Last year, Delhi High Court passed an interim order allowing the VC to add names to the list but requiring their approval from the academic council and the executive council.

Since most of the members of both councils are nominated by the VC, deans and chairpersons, the VC gets all his agendas approved, a teachers’ association member said.

“The VC calls experts of his choice these days. He does not include anybody from the list recommended by the centre or the school. Some of these experts have hardly published any paper in peer-reviewed journals,” the teacher said.

Rajeev Kumar, a computer science teacher at JNU, said faculty recruitment was not urgent enough to be conducted during the pandemic.

“Faculty recruitment should not be short-circuited, as is currently being done,” he said.

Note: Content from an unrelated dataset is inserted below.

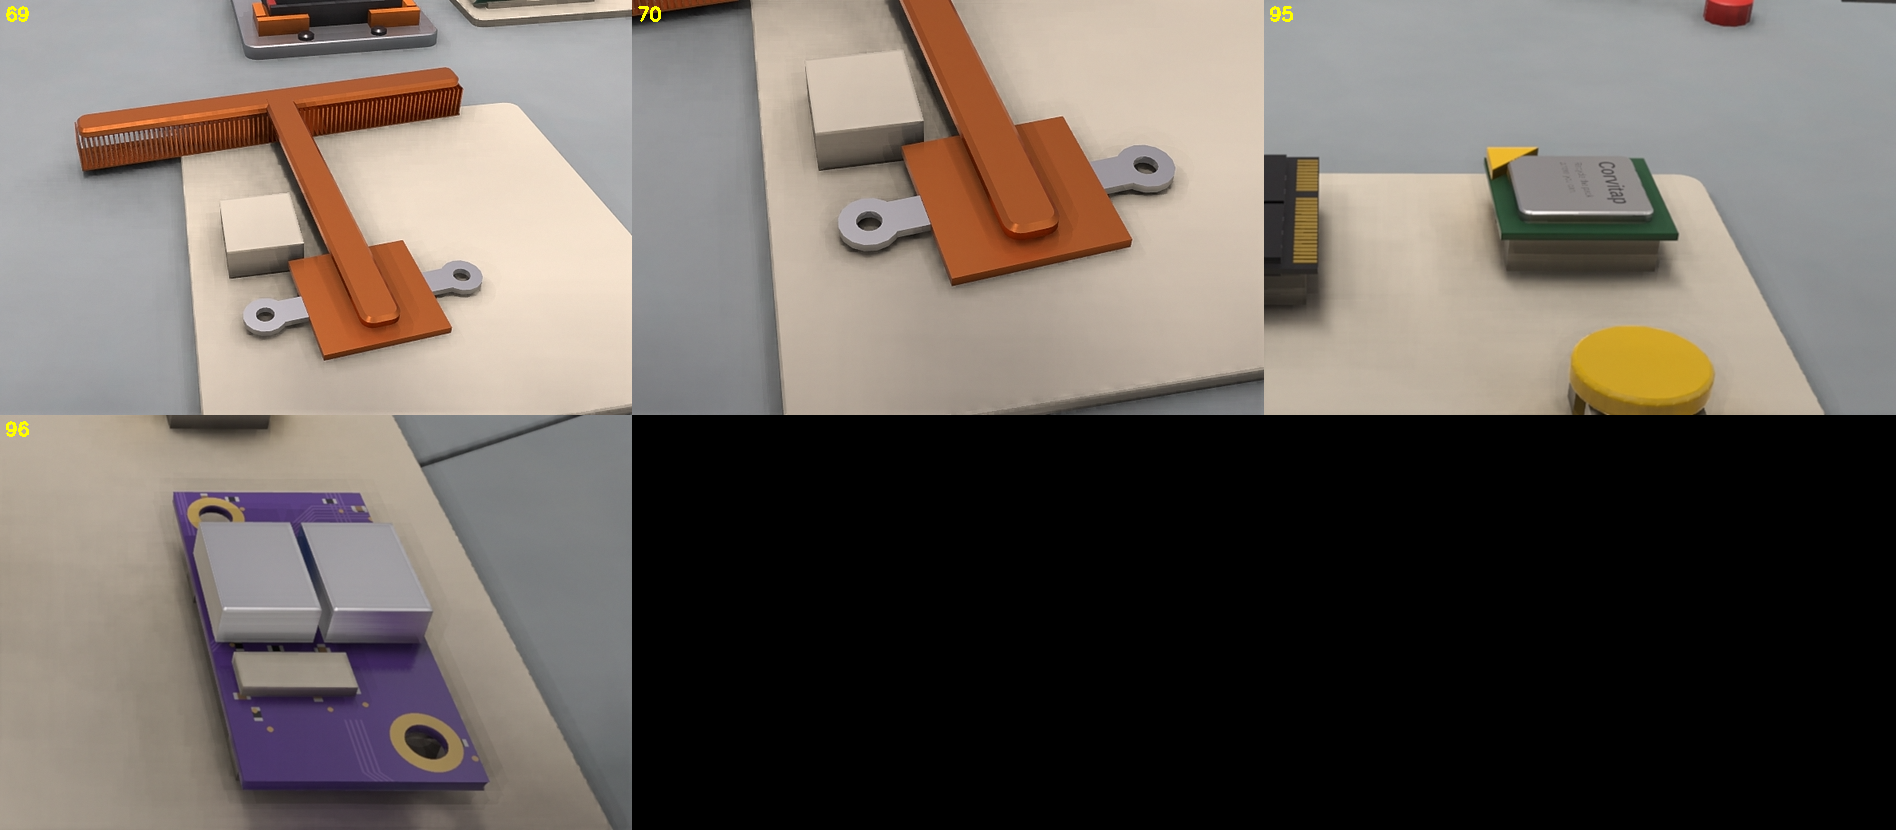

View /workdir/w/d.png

“A faculty member, once appointed, stays on for the next two to four decades. Any compromise with faculty selection may therefore severely affect the academic environment.”

Rajeev Kumar said that although the National Education Policy had recommended abolition of the MPhil course, JNU was recruiting teachers on the basis of the posts sanctioned for its integrated MPhil-PhD course rather than recalculating the number of required teachers after excluding the MPhil-related posts.

“Instead of faculty recruitment, a VC’s time may be more meaningfully devoted to higher-priority tasks such as improving the infrastructure for online teaching and assessment, rescheduling the academic calendar, conducting admissions and calling the students back to the campus,” he said.

An email sent to the JNU vice-chancellor and registrar seeking their reaction to the allegations of illegalities in teacher appointment has remained unanswered.

The Central University of Rajasthan had sought permission for an online interview to recruit teachers. The ministry has advised it to wait for now.